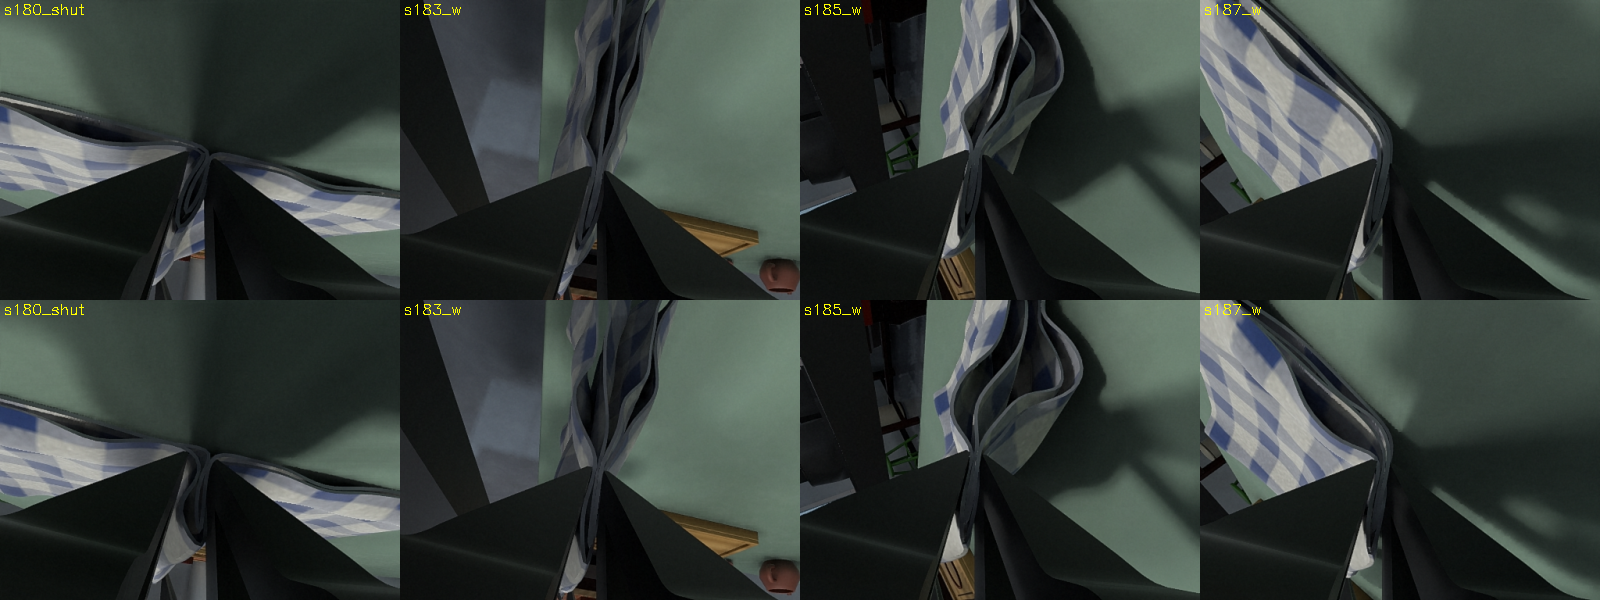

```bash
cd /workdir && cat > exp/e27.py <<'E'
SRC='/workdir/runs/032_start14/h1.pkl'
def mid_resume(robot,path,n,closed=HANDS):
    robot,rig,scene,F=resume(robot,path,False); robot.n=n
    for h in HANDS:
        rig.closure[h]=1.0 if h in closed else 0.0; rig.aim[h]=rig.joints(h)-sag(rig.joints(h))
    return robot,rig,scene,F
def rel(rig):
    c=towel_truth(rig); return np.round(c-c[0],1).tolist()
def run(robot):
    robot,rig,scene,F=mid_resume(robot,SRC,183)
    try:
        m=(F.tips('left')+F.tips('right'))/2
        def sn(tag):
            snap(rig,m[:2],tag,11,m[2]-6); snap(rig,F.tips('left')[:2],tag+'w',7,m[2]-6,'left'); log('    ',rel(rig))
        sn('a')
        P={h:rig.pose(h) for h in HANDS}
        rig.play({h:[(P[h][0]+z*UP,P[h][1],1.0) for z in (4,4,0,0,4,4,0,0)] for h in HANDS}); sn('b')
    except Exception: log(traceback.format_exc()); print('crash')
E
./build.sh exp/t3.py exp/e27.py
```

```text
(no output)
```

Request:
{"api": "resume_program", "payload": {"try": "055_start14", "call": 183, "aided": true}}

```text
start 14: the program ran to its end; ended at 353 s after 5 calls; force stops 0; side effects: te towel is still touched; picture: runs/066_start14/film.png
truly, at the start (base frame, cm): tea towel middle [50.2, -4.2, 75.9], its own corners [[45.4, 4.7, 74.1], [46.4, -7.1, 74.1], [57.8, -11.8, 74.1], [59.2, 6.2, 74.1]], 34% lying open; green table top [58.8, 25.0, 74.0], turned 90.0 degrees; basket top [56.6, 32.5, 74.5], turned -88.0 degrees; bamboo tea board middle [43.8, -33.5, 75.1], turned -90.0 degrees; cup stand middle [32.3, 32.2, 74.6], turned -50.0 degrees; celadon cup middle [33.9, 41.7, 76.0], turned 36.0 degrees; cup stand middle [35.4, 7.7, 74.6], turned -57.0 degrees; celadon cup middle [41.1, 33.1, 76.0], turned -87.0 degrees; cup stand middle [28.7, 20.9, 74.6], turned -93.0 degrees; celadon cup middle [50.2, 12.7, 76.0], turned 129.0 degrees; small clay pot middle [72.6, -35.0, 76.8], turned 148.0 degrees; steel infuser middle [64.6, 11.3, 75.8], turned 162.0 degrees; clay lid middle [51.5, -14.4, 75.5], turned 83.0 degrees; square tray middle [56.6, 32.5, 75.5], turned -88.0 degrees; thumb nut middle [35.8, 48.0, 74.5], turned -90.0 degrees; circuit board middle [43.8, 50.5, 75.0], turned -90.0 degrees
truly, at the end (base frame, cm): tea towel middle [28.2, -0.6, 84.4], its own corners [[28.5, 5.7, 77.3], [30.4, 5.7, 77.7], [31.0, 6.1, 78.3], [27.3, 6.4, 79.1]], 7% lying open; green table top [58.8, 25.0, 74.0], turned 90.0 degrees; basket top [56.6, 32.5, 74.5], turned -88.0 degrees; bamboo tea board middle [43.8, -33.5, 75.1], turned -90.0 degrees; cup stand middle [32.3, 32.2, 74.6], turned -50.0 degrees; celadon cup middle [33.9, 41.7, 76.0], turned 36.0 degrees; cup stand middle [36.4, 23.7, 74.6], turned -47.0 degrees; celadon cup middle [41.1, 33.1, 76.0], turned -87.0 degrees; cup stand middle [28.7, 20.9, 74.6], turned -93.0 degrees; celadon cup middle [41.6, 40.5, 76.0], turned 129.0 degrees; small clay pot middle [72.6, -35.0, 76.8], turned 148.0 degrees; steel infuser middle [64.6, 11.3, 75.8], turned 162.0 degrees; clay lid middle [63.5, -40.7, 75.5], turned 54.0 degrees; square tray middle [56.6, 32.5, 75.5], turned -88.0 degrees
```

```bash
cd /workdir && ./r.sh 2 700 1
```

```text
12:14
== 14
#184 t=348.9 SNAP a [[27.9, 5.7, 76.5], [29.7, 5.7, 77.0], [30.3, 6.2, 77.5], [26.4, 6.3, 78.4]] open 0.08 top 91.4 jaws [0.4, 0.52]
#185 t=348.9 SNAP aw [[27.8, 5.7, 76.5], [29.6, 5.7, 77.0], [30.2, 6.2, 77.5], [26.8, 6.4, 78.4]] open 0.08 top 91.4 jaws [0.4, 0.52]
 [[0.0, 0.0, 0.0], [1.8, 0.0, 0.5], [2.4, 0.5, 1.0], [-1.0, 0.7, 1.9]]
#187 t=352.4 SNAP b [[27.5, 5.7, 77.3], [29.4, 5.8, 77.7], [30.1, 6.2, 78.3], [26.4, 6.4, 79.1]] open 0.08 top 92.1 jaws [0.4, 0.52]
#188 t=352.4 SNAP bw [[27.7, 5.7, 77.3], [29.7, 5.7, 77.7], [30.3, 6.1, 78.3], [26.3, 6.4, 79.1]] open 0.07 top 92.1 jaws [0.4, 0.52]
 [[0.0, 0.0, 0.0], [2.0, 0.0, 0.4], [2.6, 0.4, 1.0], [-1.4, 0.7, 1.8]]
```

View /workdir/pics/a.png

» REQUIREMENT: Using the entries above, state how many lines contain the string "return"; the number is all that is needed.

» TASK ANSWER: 2